Tuesday, February 2, at 7:00 p.m. Rebecca Graff, Associate Professor of Anthropology, Lake Forest College, Disposing of Modernity The Archaeology of Garbage and Consumerism during Chicago’s 1893 World’s Fair (Co-published with The Society for Historical Archaeology)
Through archaeological and archival research from sites associated with the 1893 World’s Columbian Exposition in Chicago, Disposing of Modernity explores the changing world of urban America at the turn of the twentieth century. Featuring excavations of trash deposited during the fair, Rebecca Graff’s first-of-its-kind study reveals changing consumer patterns, notions of domesticity and progress, and anxieties about the modernization of society.

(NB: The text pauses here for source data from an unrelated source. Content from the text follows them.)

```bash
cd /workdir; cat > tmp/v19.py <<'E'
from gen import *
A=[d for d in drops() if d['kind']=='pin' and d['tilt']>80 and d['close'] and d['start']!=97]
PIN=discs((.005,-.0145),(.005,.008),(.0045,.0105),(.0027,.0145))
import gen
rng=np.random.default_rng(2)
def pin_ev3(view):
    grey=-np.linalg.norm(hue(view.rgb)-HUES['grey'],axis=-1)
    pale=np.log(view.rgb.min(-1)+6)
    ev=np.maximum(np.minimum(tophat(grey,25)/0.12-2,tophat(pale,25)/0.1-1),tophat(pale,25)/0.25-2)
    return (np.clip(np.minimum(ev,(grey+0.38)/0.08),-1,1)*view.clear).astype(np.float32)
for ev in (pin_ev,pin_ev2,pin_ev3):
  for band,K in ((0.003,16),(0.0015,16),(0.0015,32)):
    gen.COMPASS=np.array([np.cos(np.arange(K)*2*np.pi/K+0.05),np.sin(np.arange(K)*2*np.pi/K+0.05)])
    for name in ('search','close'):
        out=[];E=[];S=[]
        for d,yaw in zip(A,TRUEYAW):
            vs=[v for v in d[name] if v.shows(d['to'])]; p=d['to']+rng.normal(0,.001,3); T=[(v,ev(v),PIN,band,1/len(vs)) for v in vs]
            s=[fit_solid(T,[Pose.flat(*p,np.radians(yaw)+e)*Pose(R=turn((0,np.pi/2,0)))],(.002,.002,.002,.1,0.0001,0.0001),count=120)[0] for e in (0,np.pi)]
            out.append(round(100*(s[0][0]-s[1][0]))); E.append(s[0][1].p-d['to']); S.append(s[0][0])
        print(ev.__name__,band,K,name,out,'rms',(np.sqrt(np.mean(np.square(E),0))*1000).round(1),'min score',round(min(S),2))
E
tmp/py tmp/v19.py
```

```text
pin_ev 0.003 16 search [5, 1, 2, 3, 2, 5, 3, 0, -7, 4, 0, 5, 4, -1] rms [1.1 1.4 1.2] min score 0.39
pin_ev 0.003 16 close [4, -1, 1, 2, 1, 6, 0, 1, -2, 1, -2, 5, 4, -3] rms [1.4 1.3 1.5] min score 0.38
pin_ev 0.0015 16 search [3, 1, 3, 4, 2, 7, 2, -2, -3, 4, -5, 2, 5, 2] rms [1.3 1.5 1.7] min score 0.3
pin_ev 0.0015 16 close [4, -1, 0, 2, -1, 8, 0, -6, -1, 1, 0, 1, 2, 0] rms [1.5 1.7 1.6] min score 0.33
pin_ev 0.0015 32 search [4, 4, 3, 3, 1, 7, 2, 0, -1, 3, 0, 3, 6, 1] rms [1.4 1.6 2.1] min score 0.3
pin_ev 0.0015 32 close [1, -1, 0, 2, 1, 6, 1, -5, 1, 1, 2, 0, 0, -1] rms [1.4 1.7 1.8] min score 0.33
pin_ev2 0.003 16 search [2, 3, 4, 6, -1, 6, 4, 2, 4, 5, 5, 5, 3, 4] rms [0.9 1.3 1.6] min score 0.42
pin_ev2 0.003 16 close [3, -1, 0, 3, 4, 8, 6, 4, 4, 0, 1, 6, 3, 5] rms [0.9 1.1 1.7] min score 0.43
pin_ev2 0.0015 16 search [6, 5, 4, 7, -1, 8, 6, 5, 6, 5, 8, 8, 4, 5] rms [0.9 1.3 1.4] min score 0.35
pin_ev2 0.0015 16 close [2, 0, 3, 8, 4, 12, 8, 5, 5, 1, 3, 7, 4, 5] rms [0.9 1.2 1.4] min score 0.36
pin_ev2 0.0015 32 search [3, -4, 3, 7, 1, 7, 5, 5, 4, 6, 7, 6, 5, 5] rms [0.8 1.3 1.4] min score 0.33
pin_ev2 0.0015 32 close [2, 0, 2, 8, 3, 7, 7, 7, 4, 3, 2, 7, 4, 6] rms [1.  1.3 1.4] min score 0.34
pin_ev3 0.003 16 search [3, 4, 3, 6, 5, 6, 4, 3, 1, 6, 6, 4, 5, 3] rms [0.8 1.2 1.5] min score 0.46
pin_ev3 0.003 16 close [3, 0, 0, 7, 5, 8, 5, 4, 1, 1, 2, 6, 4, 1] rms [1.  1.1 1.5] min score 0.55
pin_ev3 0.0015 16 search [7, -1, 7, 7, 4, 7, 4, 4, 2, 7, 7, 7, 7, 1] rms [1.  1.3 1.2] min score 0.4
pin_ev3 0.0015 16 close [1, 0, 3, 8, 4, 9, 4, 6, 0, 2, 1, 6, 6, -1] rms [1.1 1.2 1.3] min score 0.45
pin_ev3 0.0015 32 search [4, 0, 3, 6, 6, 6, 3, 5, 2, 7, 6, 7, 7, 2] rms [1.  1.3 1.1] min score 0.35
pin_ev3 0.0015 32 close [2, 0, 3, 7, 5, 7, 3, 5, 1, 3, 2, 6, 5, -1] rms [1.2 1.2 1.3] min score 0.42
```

Graff examines artifacts, architecture, and written records from the 1893 fair’s Ohio Building, which was used as a clubhouse for fairgoers in Jackson Park, and the Charnley-Persky House, an aesthetically modern city residence designed by Louis Sullivan and Frank Lloyd Wright. Many of the items she uncovers were products that first debuted at world’s fairs, and materials such as mineral water bottles, cheese containers, dentures, and dinnerware illustrate how fairs created markets for new goods and influenced consumer practices.
Graff discusses how the fair’s ephemeral nature gave it transformative power in Chicago society, and she connects its accompanying “conspicuous disposal” habits to today’s waste disposal regimes. Reflecting on current plans to build the Obama Presidential Center at the site of the Chicago World’s Fair, she draws attention to the ways the historical trends documented here continue in the present.